For a sample of 100 electrons, the uncertainty is 10%, for 10,000 it is 1%. , so at lease 10 Darks Frames

A good rule of thumb is to make sure the total exposure time of all your dark frames equals five times that of the image you are calibrating.

So if you are taking a 2 minute image of expose time.
 you can do 5 x 2 minute darks or 10 x 1-minute darks.


Example: 120 sec x 10 frames = 1200 sec  or 20 mins ,

The Dark would be   20mins x 5 = 100mins of dark!!!

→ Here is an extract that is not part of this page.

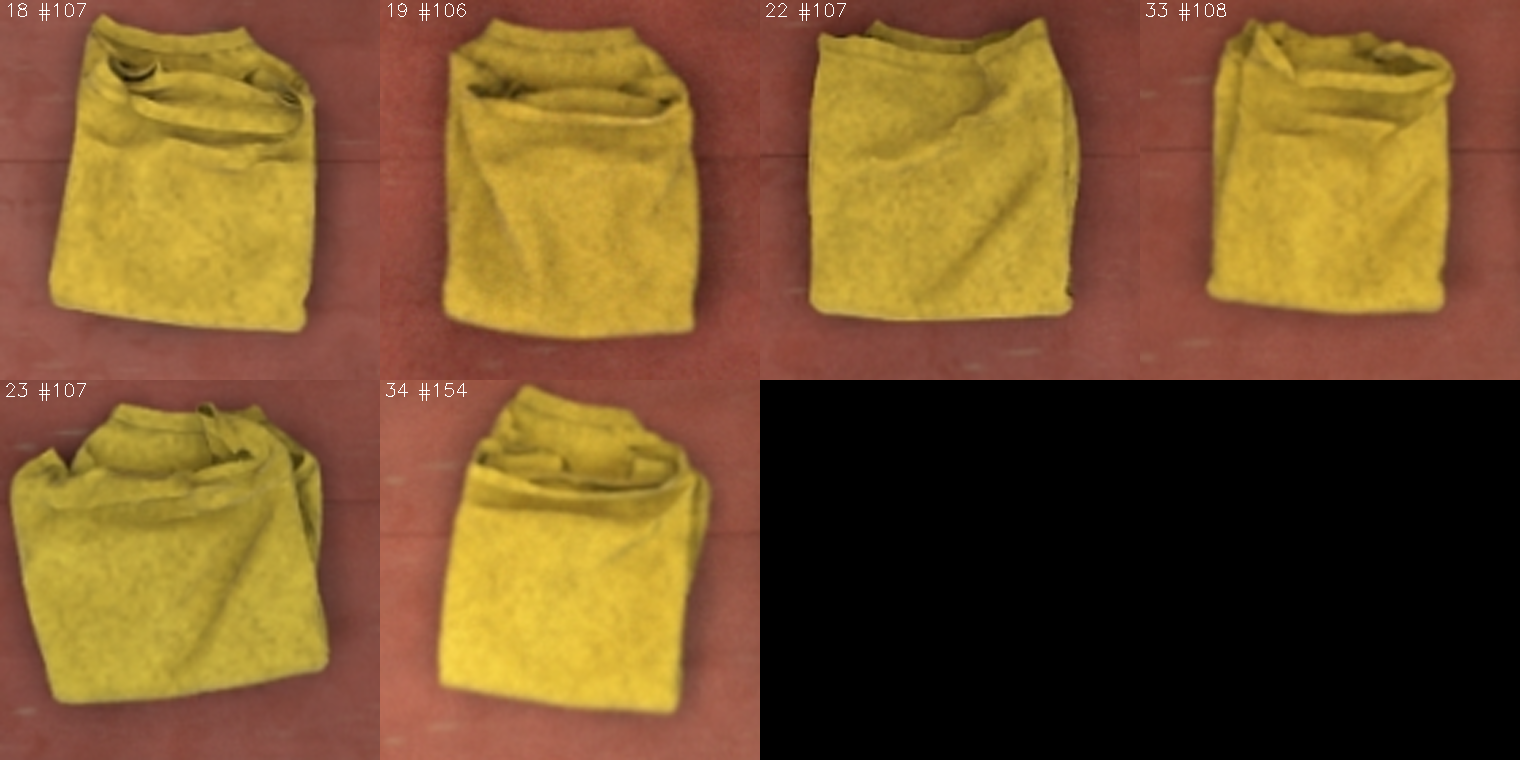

                                                                                    Total : 120mins
        

If the numbers of frames is 10 mins x 100mins = 1,000 mins = 16 hours
                                 5 x  100mins =   500  mins = 8 hours

A night observation = 20 mins L + 20 Mins R + 20mins G + 20mins B = 80mins + 100min Dark
Total 180Min or 3 hours

I am using only one filter time exposure to calculate the dark frames , in this case L20 mins (20 x 5=100), and the total of the 4 filters


Inspect each frame to make sure that cosmic ray events do not contaminate them. They will appear as a bright spot
on your dark frame. It depends on altitude, physical size of the CCD chip, and exposure time but in general expect
about 1 cosmic ray event every few minutes of exposure time. When you have a bunch of darks, average them together to create a master dark. (You can skip the cosmic ray inspection by median combining at least 3 frames instead of averaging them; but then your final dark will have slightly more noise.)

Tip: It is possible to create a library of dark frames for different temperatures and operating environments.

However, these dark frames will never be as good as ones you take during the observing session.
Experiment with your own system and see how a library of darks affects your final error and then decide
whether the savings in hassle is worth it for your current project.